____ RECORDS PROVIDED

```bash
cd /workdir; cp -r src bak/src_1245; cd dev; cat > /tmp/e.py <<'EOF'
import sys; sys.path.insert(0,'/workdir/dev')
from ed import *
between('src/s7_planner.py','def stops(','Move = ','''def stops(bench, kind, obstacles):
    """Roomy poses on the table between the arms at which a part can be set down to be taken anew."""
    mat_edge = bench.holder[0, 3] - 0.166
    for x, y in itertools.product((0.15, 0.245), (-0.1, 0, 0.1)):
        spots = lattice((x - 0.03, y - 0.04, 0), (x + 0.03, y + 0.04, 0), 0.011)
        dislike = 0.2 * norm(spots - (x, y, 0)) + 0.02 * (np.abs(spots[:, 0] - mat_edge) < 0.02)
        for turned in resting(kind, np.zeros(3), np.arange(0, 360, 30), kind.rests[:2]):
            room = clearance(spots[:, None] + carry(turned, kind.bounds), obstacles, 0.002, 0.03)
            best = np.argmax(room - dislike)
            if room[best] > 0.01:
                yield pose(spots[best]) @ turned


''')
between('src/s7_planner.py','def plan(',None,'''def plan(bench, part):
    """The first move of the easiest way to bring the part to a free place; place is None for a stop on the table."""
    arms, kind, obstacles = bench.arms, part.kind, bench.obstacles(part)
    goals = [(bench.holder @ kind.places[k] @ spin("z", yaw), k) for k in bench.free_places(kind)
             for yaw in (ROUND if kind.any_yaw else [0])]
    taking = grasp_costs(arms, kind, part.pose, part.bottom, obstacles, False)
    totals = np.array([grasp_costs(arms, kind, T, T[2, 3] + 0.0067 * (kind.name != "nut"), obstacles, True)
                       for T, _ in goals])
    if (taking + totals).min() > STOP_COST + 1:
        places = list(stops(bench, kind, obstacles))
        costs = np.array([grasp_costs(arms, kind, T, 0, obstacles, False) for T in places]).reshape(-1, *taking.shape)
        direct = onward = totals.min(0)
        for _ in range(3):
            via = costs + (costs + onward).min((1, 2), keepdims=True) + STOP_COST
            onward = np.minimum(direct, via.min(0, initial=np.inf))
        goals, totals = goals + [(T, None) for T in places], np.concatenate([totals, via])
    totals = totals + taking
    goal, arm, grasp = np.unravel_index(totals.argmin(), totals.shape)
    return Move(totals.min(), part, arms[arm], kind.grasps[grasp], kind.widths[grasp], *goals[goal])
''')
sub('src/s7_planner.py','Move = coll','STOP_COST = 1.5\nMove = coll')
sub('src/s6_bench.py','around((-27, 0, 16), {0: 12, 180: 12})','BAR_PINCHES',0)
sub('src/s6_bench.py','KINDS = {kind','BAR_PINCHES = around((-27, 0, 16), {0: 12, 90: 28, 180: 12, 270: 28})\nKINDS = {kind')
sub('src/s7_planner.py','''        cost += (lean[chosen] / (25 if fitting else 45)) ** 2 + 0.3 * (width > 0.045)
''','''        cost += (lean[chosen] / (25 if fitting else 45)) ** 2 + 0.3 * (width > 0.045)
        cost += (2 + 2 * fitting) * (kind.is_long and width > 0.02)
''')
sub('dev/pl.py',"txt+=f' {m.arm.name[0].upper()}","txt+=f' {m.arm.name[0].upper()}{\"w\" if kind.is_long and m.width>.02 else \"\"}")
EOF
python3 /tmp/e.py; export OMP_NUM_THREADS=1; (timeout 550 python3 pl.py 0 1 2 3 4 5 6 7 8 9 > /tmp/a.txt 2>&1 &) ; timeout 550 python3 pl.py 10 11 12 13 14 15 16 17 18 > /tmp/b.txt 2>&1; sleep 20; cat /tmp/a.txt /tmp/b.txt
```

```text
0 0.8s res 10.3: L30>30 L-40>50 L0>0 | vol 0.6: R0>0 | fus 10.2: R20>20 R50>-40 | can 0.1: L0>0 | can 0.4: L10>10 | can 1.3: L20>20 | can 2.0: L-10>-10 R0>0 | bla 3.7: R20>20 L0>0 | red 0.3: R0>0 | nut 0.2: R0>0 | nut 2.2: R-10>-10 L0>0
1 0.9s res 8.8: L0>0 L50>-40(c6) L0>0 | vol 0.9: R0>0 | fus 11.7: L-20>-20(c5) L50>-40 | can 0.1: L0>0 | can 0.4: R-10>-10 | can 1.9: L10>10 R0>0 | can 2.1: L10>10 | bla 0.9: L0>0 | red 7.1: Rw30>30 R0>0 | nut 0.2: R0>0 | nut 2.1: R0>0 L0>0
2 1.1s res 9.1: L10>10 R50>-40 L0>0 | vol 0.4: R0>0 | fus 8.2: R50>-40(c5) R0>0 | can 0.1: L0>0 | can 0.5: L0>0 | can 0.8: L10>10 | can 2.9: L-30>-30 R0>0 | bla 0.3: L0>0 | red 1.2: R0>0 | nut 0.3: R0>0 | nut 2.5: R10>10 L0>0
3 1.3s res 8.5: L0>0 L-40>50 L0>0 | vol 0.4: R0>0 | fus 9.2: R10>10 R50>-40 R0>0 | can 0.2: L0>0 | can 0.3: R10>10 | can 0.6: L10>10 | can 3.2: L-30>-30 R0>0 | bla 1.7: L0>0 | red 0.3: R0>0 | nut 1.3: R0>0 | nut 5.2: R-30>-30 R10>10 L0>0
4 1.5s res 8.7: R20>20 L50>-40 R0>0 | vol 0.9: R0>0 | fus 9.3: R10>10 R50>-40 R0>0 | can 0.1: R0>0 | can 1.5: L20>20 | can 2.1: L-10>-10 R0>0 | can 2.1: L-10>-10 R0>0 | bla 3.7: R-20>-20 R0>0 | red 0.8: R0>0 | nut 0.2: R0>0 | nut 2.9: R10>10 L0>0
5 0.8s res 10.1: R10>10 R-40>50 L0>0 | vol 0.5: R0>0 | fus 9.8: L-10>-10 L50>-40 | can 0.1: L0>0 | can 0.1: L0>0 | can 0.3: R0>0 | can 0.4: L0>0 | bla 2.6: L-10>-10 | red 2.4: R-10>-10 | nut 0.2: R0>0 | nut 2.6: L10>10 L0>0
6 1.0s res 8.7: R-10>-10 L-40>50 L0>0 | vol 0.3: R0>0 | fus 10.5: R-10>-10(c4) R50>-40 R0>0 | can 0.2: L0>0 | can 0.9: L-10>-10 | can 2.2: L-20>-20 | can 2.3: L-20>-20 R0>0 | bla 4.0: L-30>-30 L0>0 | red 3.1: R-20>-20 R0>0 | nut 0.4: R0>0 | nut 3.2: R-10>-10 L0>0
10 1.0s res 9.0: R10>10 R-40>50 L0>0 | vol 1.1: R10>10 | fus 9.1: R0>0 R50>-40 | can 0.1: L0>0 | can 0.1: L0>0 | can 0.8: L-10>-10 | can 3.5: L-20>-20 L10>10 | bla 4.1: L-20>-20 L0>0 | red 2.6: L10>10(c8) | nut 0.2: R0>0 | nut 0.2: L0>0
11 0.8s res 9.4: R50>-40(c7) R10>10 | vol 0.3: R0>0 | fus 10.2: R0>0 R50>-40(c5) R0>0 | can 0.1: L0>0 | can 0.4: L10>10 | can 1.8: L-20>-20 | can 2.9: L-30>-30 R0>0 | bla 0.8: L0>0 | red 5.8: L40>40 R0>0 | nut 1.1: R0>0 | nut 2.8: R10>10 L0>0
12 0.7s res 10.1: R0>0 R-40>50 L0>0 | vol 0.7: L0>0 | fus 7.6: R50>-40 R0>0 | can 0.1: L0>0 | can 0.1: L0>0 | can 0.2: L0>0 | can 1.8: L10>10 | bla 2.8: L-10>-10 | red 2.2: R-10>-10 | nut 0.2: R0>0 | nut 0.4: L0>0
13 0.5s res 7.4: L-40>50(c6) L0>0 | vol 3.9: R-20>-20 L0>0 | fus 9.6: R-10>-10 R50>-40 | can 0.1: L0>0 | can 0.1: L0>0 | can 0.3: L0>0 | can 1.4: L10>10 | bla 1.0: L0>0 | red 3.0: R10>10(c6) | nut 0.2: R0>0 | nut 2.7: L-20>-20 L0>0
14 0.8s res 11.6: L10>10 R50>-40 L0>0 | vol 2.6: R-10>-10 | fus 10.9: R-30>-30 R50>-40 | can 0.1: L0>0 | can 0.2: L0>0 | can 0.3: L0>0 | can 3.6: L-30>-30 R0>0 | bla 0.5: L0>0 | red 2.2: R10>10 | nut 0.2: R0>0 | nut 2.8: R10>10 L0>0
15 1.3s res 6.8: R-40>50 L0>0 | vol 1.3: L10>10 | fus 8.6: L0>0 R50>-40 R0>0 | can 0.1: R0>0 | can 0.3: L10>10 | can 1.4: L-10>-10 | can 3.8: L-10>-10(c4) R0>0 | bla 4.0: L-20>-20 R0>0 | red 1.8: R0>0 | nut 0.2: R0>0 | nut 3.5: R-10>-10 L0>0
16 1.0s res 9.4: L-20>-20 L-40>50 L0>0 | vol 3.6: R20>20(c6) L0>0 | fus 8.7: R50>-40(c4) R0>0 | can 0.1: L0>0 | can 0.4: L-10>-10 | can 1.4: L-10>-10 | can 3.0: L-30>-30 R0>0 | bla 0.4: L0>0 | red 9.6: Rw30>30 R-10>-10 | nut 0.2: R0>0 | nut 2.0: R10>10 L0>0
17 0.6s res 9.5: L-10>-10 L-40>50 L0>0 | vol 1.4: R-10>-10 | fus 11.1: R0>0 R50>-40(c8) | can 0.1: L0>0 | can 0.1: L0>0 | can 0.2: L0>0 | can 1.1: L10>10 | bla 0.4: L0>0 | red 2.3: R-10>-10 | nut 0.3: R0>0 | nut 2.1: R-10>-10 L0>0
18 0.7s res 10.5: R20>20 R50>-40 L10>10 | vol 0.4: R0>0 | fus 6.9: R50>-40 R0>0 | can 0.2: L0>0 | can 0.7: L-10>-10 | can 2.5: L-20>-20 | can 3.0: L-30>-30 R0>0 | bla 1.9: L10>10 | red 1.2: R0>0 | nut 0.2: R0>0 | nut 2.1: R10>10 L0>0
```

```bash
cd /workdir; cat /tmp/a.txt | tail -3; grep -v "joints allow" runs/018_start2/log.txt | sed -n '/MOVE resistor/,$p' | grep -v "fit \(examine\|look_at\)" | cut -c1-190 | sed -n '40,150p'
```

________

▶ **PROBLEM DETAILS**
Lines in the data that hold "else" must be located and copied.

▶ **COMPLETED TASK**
             for yaw in (ROUND if kind.any_yaw else [0])]
sub('src/s7_planner.py','''        cost += (lean[chosen] / (25 if fitting else 45)) ** 2 + 0.3 * (width > 0.045)
''','''        cost += (lean[chosen] / (25 if fitting else 45)) ** 2 + 0.3 * (width > 0.045)
sub('dev/pl.py',"txt+=f' {m.arm.name[0].upper()}","txt+=f' {m.arm.name[0].upper()}{\"w\" if kind.is_long and m.width>.02 else \"\"}")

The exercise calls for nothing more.